Fallen leaves can clog gutters that are vital to protecting a home foundation.

Have you begun cleaning out the fall leaves from your gutters? Bundle up, and go check out those gutters. Is water able to move freely? Are there any leaves or dirt stuck in the corners or drainhole?

Clogged gutters may lead to ice dams forming on your roof come winter. This occurs when water backs up and freezes near the edge of the roof. The ice keeps building up and forms an ice dam that blocks water from moving. The water will eventually pool and could seep into your home, causing water damage.

READ MORE: Landscaping Tips to Protect Your Home Foundation

If you found debris in your gutters, make sure you assess the interior for damage. After a heavy rain, walk around the inside of your home to look at the perimeter walls. Do you notice any bulging water spots? See any watermarks? Feel around windows and doors. And don’t forget to look in the basement or crawlspace if you have one. Water loves to pool in the lowest spots of your home.

Next, clean out the dead leaves and debris so water can drain freely. And if you found water in the basement, ask a professional to inspect the area and address the problem.

Check the Insulation

Insulation is important at- you guessed it- insulating your home from the elements! Insulation may be an issue if your home is having difficulty retaining heat. Go into the attic and check on the condition of your insulation. There should be at least 12” of that pink or yellow itchy stuff. If it’s sagging, not thick enough, or is not covering certain areas, add more. Insulation is an easy DIY project. Just make sure the new stuff does not have a paper-backing. That paper acts as a vapor barrier and may cause moisture problems in the future.

Another tip is to add insulation to your pipes. This weekend project can help the efficiency of your home in multiple ways:

  • Insulated pipes reduce heat loss and consequently raises the temperature of your hot water.
  • Covered pipes can reduce the workload of your water heater, helping it last longer.
    The reduced workload can lower your energy bill as the water heater becomes more efficient.
  • Insulation helps ensure pipes won’t freeze during cold snaps or while you’re out of town and the house is colder (read below for that tip).
  • You won’t have to wait as long for the water to get hot!

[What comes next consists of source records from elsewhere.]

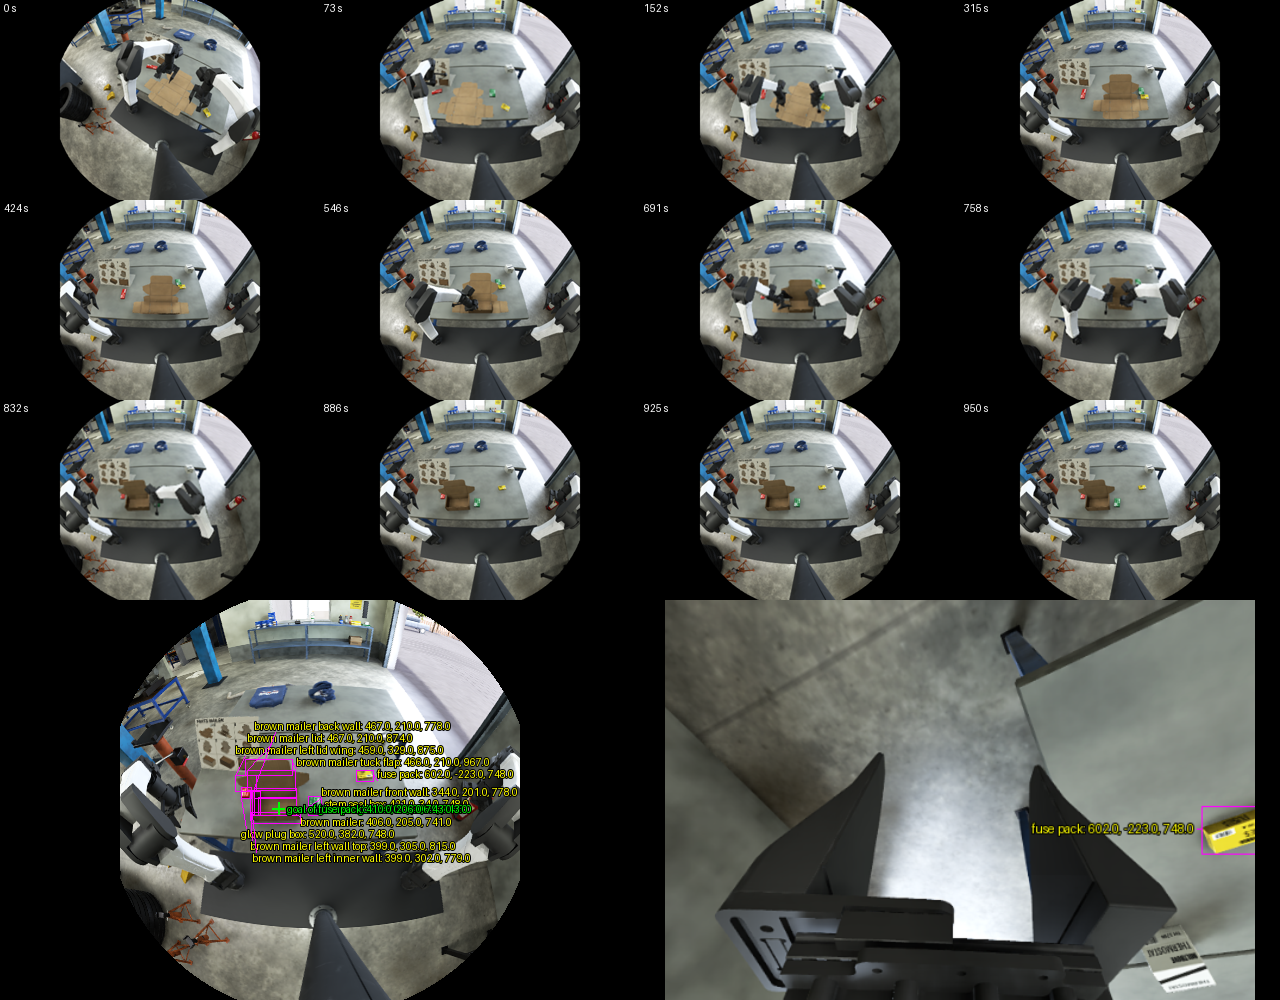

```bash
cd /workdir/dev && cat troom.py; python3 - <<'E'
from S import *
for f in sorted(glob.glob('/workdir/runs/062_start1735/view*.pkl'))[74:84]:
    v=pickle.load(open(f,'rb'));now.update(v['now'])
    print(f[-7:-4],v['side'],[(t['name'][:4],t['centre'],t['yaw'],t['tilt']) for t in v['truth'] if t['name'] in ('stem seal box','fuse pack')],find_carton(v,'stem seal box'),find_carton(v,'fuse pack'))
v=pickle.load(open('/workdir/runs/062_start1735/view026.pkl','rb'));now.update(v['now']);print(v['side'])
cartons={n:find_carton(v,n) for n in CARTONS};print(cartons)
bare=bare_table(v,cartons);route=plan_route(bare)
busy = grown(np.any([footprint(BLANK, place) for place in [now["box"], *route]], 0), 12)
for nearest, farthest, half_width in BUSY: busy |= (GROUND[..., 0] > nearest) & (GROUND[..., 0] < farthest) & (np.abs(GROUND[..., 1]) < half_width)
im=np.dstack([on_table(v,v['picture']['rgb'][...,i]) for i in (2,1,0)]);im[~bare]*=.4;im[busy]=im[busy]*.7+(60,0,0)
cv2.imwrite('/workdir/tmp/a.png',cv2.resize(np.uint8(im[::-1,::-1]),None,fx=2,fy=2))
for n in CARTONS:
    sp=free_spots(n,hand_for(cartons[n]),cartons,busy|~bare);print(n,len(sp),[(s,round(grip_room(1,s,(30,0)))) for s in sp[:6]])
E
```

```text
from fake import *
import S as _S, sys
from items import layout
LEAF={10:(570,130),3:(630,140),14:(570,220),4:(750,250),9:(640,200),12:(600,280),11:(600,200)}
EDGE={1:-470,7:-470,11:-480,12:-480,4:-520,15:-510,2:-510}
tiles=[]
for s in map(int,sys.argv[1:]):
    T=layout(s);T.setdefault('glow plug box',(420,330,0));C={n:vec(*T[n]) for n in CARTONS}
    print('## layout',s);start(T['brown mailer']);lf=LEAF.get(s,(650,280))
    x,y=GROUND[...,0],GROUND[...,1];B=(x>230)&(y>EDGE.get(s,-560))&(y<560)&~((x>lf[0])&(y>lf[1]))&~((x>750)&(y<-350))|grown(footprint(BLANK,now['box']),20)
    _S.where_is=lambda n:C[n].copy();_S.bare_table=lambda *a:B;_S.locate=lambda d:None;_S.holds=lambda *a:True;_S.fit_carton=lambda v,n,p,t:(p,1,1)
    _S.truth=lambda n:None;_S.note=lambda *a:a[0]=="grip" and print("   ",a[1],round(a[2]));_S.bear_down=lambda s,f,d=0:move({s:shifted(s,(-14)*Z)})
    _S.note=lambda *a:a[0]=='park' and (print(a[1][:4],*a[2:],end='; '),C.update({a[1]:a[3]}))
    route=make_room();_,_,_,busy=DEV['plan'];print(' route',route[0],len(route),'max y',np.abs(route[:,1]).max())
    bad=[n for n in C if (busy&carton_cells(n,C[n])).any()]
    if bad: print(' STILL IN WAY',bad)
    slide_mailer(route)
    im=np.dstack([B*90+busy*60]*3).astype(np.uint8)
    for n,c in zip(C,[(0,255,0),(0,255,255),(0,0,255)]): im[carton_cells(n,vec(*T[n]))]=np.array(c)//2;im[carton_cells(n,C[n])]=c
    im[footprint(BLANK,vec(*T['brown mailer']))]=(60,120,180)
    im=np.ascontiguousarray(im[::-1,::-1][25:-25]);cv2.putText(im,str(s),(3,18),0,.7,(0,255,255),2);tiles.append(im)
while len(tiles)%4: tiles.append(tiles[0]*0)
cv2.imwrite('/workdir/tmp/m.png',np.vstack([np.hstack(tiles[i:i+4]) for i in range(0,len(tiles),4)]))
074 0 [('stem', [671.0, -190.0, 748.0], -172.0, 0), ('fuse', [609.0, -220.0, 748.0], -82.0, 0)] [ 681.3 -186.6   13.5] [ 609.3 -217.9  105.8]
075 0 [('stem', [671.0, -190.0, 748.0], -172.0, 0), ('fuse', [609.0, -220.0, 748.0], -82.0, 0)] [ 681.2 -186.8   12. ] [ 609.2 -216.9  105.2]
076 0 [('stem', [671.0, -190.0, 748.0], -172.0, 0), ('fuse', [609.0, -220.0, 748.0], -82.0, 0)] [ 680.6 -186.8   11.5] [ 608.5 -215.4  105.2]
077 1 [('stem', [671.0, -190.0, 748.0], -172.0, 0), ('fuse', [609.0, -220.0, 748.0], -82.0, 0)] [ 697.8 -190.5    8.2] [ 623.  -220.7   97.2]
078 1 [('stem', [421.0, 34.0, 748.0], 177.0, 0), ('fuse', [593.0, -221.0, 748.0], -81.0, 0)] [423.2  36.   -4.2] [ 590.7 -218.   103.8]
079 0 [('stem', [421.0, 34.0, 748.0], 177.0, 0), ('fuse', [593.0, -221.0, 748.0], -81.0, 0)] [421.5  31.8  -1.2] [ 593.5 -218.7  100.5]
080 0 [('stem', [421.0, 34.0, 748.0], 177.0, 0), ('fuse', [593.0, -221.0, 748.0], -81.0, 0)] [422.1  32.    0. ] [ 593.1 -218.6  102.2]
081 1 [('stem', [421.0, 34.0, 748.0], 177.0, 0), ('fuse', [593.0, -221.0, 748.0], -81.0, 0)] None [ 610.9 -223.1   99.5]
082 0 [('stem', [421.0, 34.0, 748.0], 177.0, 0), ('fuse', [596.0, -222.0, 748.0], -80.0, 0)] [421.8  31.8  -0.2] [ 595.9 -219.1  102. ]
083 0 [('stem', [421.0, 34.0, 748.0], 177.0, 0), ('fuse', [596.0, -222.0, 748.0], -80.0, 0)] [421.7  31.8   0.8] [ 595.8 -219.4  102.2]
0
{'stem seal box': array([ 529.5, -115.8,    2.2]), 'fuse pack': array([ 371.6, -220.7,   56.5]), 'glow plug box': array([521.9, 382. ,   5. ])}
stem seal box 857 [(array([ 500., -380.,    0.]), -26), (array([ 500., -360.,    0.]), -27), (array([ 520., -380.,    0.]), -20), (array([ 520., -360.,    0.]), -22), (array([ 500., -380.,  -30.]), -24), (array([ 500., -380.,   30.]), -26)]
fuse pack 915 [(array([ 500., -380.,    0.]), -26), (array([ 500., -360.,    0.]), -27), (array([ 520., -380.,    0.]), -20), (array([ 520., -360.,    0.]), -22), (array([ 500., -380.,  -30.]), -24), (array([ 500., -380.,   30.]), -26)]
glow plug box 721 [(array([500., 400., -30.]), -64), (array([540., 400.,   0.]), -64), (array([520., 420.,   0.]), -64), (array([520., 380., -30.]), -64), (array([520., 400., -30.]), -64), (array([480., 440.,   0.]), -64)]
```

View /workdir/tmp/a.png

Many local hardware stores carry pre-cut pipe foam. Once you have this, just cut the foam according to the sizes you need, wrap around pipes, and secure with duct tape.

Adjust Heater Temperature & Vents

Adjusting the temperature and vents in your home can also make a noticeable difference. Most people don’t bother to adjust the thermostat according to time of day, whether they are home or not, and consequently lose out on big savings. The Department of Energy repeatedly discusses how to save money and energy with these simple tips:

  • When you are awake and at home, set your thermostat as low as is comfortable. Wearing a sweater indoors can add approximately 4 degrees of warmth. If your heater is set to 68℉, then you will feel like it’s 72℉ with a sweater on.
  • Lower the temperature by 10°-15° when you’re asleep or not home. Doing this for 6-8 hours a day can lower your energy bills by approximately 10%. A programmable thermostat could also do this for you. If you have a heat pump, keep a moderate setting or use a programmable thermostat to ease wear and tear on the unit.
  • Reverse your ceiling fans. Most fans have a small switch on the base, allowing you to adjust with the seasons. For colder months, your ceiling fans should be at a low speed and rotate in a clockwise direction.
  • Only heat the rooms you use. If you have a spare bedroom or storage area that’s rarely used, close the vents. This will direct airflow to the rooms you use frequently and keep it warm where it matters most.


Child playing in fallen leaves is a sure sign it's autumn!

Now that you’ve explored and completed these winterizing tips, enjoy a nice cozy evening at home. Rejoice over lower energy bills and fewer home repairs! A little work and regularly inspecting your home will protect it for years to come.